[vog]

I guess this is simply one of the many incompatibilities between quantum theory and general relativity.

There are many attempts to combine these theories into a universal theory (pun intended), but it is hard to check the corner cases where those theories differ. That's one of the reasons we build better and better particle accelerators.

Either way, it doesn't make sense to apply (pure) general relativity to the small scale, nor to apply (pure) quantum theory to the large scale. The physicists know for decades about of that issue and are already taking care of that.

[dogma1138]

Quantum Gravity is pretty coherent it can explain the universe we see today, it can explain why an apple drops, and it can explain why galaxies form, it cannot explain the big bang and some periods after it but neither can general relativity.

For the most part particle accelerators are not needed to explain quantum gravity, we do use them to find "new physics" but this new physics is more in the lines of the known unknowns.
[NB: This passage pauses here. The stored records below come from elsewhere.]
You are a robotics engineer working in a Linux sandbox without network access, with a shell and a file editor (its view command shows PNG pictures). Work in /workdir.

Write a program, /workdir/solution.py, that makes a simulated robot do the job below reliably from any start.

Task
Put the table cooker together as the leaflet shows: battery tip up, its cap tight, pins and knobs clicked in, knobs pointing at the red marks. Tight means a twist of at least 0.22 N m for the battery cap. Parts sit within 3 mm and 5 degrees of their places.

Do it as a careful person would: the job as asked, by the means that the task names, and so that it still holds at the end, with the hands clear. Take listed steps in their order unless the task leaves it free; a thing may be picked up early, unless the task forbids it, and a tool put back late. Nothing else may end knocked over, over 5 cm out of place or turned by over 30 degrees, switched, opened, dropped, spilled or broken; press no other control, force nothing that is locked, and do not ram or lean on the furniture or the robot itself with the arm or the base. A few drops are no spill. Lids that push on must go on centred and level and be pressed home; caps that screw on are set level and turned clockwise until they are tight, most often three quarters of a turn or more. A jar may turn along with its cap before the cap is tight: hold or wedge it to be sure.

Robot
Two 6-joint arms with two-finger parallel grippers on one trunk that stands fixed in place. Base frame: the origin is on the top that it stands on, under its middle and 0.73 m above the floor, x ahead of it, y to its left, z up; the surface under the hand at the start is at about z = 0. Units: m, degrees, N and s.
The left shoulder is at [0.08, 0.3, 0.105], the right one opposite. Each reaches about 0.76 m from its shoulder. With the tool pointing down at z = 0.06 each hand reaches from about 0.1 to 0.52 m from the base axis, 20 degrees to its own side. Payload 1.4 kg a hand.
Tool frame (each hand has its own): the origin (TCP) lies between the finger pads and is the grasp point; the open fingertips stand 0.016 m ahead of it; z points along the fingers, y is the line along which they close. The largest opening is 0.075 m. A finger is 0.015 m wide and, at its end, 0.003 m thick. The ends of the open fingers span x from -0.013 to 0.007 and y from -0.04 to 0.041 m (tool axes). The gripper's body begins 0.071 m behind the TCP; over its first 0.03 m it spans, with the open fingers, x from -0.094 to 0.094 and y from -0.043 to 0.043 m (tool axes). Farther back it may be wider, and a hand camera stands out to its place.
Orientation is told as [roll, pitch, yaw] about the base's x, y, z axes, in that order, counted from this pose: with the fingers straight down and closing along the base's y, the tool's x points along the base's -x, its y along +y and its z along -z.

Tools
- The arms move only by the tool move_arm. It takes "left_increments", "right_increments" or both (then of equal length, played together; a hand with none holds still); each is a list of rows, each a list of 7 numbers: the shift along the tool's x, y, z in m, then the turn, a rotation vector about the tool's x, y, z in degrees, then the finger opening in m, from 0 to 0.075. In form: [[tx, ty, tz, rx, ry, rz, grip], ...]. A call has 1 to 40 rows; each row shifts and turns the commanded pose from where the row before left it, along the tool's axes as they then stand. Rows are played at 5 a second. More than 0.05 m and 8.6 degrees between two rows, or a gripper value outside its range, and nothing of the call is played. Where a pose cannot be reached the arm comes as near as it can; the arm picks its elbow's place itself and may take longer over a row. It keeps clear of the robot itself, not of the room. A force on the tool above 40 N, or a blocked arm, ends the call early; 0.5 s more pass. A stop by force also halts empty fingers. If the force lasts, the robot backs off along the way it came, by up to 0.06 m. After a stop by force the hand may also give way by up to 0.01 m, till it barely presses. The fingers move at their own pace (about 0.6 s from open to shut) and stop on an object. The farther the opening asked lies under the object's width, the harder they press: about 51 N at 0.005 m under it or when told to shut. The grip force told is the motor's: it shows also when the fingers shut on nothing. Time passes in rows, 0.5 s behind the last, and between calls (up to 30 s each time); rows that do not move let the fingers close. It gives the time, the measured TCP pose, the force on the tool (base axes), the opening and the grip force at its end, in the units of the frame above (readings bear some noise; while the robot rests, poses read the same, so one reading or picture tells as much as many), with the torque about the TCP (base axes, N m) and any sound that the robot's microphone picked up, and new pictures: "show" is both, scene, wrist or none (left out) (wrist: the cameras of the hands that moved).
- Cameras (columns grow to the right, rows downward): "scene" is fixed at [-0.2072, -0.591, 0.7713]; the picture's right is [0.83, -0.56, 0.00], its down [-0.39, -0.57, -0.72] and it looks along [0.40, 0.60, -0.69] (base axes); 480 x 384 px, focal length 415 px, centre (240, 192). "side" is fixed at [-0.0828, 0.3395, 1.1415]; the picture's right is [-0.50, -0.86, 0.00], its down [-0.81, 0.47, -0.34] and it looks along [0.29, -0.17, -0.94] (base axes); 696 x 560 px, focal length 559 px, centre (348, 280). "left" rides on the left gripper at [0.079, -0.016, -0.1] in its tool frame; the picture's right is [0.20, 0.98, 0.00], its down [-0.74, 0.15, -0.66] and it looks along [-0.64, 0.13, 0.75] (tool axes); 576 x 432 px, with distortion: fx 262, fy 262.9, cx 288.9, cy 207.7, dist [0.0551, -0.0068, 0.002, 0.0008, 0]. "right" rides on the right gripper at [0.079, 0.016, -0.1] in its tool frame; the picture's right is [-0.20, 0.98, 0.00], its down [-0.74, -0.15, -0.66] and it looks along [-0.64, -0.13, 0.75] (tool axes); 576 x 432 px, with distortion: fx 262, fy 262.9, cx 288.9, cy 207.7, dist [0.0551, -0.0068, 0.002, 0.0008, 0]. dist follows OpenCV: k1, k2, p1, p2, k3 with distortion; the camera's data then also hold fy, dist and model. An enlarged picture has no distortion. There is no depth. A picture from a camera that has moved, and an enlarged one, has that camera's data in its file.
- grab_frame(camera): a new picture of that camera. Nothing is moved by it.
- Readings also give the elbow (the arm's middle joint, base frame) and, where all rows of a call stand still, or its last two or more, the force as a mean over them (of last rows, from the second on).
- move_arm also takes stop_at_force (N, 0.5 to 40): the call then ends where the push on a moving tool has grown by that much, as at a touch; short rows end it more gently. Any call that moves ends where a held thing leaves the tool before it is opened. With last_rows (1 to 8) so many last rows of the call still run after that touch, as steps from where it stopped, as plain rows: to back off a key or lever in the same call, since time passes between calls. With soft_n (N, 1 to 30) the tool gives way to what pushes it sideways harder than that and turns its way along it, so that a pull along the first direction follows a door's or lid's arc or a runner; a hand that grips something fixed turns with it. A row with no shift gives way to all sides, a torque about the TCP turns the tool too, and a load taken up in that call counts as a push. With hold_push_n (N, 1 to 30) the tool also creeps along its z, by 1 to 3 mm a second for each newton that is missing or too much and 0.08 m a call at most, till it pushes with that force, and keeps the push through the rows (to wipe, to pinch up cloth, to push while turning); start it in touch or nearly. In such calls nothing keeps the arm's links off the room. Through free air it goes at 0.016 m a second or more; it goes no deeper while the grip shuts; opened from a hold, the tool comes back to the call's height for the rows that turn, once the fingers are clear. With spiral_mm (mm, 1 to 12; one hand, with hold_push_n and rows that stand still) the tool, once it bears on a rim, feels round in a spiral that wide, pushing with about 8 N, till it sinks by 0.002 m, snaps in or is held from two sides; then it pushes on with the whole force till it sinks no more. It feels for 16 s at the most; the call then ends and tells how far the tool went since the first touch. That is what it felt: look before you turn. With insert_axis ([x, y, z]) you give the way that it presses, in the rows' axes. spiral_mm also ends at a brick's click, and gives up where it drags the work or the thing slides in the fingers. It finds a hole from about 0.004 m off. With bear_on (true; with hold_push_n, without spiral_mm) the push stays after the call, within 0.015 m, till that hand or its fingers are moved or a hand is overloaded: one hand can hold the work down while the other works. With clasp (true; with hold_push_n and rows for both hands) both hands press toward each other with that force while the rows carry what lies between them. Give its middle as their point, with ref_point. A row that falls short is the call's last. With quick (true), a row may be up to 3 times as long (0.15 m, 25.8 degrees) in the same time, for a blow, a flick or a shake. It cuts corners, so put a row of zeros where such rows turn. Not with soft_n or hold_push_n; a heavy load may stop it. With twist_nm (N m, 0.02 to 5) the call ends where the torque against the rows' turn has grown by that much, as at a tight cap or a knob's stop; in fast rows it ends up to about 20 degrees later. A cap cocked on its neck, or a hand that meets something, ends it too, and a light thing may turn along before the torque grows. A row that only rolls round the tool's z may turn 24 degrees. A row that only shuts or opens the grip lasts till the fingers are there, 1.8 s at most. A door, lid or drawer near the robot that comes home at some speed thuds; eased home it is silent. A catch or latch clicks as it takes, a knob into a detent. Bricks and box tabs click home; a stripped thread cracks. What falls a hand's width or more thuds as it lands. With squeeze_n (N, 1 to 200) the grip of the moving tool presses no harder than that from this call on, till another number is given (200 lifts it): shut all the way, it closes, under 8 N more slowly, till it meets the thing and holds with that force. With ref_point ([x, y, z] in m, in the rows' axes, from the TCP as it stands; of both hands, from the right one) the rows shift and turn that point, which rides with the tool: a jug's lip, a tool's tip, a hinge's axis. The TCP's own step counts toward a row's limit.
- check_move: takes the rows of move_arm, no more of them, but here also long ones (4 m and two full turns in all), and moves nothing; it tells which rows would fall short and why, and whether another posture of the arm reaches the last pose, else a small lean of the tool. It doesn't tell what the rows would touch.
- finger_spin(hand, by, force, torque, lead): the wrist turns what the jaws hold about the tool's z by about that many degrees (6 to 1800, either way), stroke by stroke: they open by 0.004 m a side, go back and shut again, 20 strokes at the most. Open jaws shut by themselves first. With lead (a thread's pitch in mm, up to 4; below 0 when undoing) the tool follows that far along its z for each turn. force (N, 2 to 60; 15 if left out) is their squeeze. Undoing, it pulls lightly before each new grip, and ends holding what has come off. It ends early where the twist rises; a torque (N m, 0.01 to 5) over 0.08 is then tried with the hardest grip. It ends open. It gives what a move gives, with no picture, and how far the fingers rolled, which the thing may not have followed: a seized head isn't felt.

We also do apply relativity to small scales every day, without relativity muons could not be discovered and without relativity to some extent even large particle accelerators would not "work" because the effects of spatial contractions are pretty important for how we predict and analyse the data coming from particle accelerators especially the "messy kind" like the LHC.

As for the large scale stuff as mentioned earlier quantum gravity is pretty compatible with general relativity in terms of explaining how the universe that we see today looks and works, you can easily explain why and how the moon rotates around the earth, it does rely on a massless spin-2 particle called a graviton which is yet to be "discovered" and it does break if the graviton would have a different spin (for example spin-0 graviton).

So I don't really understand the notion of why people still think that quantum gravity and general relativity aren't compatible to the extent of "what the fuck is going on", which is odd since afterall GR isn't 100% compatible with the Standard Model either, since GR is background independent and does not care about the particular state or shape of space-time while SM does.

[vog]

From your long statement I read that you agree with my criticism that one should not use the plain quantum theory, mix it with the plain general relativity, and wonder why this leads to contradictions. Of course it does! If one wants a coherent model, one should use the Standard Model instead (or one if its variants).

Not sure at which point you disagree with my statement, though.

[dogma1138]

Depends on what you define as GR, there are classical and relativistic versions of Quantom Mechanics.

Each theory is useful for various things because each theory provides you with certain tools and perspectives that are useful for performing specific tasks.

At the end every theory is a set of laws and abstractions you use theories to change the perspective of how you look at things but these are often abstracts.

You can look at particles as particles, waves or fields it doesn't change reality but every one of these viewpoints comes with its unique benefits and you can chose between them depending on what benefits you most to for a specific task or a situation.